As you drive around many cities in China, you see a LOT of partially completed buildings with little or no work going on. In the US, this would have triggered a “bubble burst” a long time ago, but in China’s controlled economy, the government keeps things from crashing (strong arms banks to make loans/not to foreclose, gets healthy companies to prop up failing ones, etc. – anything to keep the wheels on).
In many cases, Evergrande has stopped paying suppliers (many of whom are “required” to keep supplying) and isn’t paying many of its employees. It floated many billions of dollars in debt to individuals who are also not getting paid and are protesting too. quite a mess.
Personally, I think the Chinese government will continue to prop up these big real estate companies (they don’t want a collapse of the real estate industry because of the recession that would follow), but I think they will do it in a way that the government ends up owning most of the assets and leaves most of the investors with very little. We have seen that before on a much smaller scale.
I have been doing business in China for almost 30 years, but I wouldn’t invest a nickel in a Chinese company – but that is all just my opinion.
Private, Evergrande is just the current real estate developer of the day in the news. there are a whole host of real estate development companies in just a s bad a shape (or worse!) waiting in the wings. The Chinese government is trying to keep control of the situation, but decades of intense investment in this sector and other sectors that led to ridiculous projects half finished or empty is coming home to roost. Combined this with the effects of the Covid shutdowns, falling population numbers, major unemployment of the population, competition from the other southeast Asian countries such as Vietnam, and huge debt levels the Chinese economy is staring at a huge contraction. Xi is trying to take the population off their coming problems with a rattling of the sabers. I agree with not investing in China and raise your bid to not one penny there! Do you follow Michael Pettis on the Chinese economy?
I met Michael a couple of times years ago. I read some of his stuff maybe a decade ago (?). I should follow his writings.
We do a lot of info gathering/sharing in China through contacts built up over decades. Its a good info exchange for them, and we use the info to provide briefings to clients.

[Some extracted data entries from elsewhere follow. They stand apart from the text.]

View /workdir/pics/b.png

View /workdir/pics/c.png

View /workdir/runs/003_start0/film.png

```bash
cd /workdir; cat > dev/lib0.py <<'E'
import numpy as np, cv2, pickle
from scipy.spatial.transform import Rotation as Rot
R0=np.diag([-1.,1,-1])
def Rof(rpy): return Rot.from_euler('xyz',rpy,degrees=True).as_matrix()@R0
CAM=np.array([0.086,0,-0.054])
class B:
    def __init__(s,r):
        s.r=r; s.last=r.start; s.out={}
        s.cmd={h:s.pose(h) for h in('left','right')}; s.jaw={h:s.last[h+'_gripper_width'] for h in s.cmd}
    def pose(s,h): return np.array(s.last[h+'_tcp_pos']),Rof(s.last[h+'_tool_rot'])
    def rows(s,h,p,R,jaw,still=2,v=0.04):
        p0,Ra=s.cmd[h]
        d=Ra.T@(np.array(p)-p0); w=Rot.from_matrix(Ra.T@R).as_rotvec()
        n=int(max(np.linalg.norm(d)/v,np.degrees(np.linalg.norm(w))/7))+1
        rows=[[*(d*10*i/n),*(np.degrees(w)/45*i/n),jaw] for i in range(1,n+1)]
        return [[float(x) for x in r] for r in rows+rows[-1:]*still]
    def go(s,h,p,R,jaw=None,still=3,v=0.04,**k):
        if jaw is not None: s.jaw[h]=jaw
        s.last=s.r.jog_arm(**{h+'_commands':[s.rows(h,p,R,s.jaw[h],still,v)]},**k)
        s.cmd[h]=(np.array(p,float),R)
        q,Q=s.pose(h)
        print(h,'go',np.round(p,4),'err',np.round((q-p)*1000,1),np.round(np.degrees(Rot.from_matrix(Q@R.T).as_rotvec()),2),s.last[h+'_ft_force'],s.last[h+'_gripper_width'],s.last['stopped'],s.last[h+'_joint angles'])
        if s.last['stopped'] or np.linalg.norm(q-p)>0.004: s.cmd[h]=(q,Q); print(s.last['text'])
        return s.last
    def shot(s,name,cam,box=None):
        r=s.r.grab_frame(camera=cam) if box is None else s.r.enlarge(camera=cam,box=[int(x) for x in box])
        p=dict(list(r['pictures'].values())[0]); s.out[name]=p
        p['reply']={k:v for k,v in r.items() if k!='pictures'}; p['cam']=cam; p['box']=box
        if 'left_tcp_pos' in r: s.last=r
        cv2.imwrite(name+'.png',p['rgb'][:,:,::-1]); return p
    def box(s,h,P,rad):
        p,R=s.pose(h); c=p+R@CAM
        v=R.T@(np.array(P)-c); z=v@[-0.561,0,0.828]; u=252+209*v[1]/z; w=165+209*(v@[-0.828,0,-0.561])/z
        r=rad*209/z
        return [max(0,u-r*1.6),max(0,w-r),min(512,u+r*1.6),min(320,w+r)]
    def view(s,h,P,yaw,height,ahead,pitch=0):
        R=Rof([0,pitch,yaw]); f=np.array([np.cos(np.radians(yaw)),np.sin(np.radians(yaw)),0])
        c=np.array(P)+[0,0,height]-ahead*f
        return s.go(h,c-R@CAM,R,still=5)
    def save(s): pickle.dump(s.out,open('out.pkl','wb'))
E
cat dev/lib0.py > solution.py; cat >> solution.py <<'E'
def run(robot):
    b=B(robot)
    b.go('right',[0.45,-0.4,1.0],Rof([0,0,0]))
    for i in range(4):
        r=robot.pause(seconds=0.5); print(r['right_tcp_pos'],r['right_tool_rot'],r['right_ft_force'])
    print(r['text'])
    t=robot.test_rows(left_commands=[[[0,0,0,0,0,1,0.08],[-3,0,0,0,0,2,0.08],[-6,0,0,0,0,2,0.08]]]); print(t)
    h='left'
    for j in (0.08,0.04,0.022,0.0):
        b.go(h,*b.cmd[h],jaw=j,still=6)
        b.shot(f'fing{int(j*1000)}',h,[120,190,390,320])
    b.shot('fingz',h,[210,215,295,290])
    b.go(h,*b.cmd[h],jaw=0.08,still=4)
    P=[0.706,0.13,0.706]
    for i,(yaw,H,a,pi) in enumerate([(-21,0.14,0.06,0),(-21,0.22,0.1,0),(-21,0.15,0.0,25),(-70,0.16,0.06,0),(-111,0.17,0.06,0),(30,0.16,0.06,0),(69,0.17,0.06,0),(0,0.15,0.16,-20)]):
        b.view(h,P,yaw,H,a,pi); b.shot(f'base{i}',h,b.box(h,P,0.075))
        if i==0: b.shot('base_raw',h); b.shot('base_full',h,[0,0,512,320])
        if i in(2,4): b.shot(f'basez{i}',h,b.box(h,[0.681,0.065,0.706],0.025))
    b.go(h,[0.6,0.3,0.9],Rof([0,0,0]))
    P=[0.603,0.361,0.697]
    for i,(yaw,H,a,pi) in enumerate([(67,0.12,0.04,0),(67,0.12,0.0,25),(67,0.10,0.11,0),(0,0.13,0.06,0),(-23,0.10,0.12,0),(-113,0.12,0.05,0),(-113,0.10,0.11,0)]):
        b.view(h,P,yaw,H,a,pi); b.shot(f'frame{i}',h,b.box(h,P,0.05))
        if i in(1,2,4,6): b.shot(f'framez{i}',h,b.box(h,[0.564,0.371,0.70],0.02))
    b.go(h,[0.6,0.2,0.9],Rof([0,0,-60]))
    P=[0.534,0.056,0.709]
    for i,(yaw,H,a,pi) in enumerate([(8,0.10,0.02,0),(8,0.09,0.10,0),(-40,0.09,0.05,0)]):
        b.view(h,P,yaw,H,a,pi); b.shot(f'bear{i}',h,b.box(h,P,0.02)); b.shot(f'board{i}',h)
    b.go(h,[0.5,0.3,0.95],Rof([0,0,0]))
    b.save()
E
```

The Trump and Biden trade wars and the crazy response to Covid in China have taken a massive toll on the Chinese economy. Still seeing factories running way under capacity because of (in country) supply chain problems. Also seeing a lot of companies shifting to have their sourcing less dependent on China, so very little investment in China, lots in other countries in SE Asia and in Mexico.
The Xi gov has been publishing made-up economic numbers for years to mask how bad things are getting. I pity the guy responsible for keeping all that fantasy data straight. It is really hard to keep it straight across so many outlets. We have seen a few cases where numbers get published in “smaller town” Chinese press that don’t jive with the official Beijing numbers. They are immediately withdrawn and re-released after being “aligned” to official numbers.
Mr. Pettis has called 100 out of single digit ‘disasters’ in China. Sky is falling for sure in China.